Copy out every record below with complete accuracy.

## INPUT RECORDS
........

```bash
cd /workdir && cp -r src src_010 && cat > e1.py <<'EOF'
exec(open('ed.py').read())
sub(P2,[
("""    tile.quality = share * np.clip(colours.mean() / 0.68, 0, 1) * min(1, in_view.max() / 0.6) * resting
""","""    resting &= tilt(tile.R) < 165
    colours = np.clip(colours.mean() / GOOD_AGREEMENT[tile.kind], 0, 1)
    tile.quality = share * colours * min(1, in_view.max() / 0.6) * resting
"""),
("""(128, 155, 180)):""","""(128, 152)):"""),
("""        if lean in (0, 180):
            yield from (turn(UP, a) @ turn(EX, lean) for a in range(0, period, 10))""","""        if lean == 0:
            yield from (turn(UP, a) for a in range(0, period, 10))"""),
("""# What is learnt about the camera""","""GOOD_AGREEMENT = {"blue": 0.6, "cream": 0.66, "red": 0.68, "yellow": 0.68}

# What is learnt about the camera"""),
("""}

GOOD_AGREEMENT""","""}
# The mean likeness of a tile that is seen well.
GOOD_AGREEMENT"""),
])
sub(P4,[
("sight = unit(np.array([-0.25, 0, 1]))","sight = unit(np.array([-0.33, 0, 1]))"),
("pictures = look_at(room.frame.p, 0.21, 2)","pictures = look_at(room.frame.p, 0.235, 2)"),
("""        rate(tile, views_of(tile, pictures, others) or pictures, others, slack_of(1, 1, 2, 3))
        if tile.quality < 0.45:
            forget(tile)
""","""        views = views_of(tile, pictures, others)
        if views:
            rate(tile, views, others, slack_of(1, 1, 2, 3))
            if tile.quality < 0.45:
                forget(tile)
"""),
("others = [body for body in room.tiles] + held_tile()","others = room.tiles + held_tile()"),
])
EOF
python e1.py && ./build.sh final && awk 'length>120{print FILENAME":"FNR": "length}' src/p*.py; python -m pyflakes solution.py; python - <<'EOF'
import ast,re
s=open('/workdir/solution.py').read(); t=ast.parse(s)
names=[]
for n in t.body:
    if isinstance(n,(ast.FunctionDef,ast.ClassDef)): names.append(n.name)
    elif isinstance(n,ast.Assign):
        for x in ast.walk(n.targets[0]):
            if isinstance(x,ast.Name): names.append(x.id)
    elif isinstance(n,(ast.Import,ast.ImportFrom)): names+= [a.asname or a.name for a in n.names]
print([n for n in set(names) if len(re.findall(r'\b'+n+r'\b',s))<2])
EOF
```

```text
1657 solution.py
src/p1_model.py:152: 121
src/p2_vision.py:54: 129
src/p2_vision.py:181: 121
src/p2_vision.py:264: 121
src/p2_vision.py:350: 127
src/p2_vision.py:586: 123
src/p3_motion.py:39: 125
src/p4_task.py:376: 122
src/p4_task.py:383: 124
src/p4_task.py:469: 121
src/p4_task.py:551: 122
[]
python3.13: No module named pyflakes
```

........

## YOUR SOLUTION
```bash
cd /workdir && cp -r src src_010 && cat > e1.py <<'EOF'
exec(open('ed.py').read())
sub(P2,[
("""    tile.quality = share * np.clip(colours.mean() / 0.68, 0, 1) * min(1, in_view.max() / 0.6) * resting
""","""    resting &= tilt(tile.R) < 165
    colours = np.clip(colours.mean() / GOOD_AGREEMENT[tile.kind], 0, 1)
    tile.quality = share * colours * min(1, in_view.max() / 0.6) * resting
"""),
("""(128, 155, 180)):""","""(128, 152)):"""),
("""        if lean in (0, 180):
            yield from (turn(UP, a) @ turn(EX, lean) for a in range(0, period, 10))""","""        if lean == 0:
            yield from (turn(UP, a) for a in range(0, period, 10))"""),
("""# What is learnt about the camera""","""GOOD_AGREEMENT = {"blue": 0.6, "cream": 0.66, "red": 0.68, "yellow": 0.68}

# What is learnt about the camera"""),
("""}

GOOD_AGREEMENT""","""}
# The mean likeness of a tile that is seen well.
GOOD_AGREEMENT"""),
])
sub(P4,[
("sight = unit(np.array([-0.25, 0, 1]))","sight = unit(np.array([-0.33, 0, 1]))"),
("pictures = look_at(room.frame.p, 0.21, 2)","pictures = look_at(room.frame.p, 0.235, 2)"),
("""        rate(tile, views_of(tile, pictures, others) or pictures, others, slack_of(1, 1, 2, 3))
        if tile.quality < 0.45:
            forget(tile)
""","""        views = views_of(tile, pictures, others)
        if views:
            rate(tile, views, others, slack_of(1, 1, 2, 3))
            if tile.quality < 0.45:
                forget(tile)
"""),
("others = [body for body in room.tiles] + held_tile()","others = room.tiles + held_tile()"),
])
EOF
python e1.py && ./build.sh final && awk 'length>120{print FILENAME":"FNR": "length}' src/p*.py; python -m pyflakes solution.py; python - <<'EOF'
import ast,re
s=open('/workdir/solution.py').read(); t=ast.parse(s)
names=[]
for n in t.body:
    if isinstance(n,(ast.FunctionDef,ast.ClassDef)): names.append(n.name)
    elif isinstance(n,ast.Assign):
        for x in ast.walk(n.targets[0]):
            if isinstance(x,ast.Name): names.append(x.id)
    elif isinstance(n,(ast.Import,ast.ImportFrom)): names+= [a.asname or a.name for a in n.names]
print([n for n in set(names) if len(re.findall(r'\b'+n+r'\b',s))<2])
EOF
```

```text
1657 solution.py
src/p1_model.py:152: 121
src/p2_vision.py:54: 129
src/p2_vision.py:181: 121
src/p2_vision.py:264: 121
src/p2_vision.py:350: 127
src/p2_vision.py:586: 123
src/p3_motion.py:39: 125
src/p4_task.py:376: 122
src/p4_task.py:383: 124
src/p4_task.py:469: 121
src/p4_task.py:551: 122
[]
python3.13: No module named pyflakes
```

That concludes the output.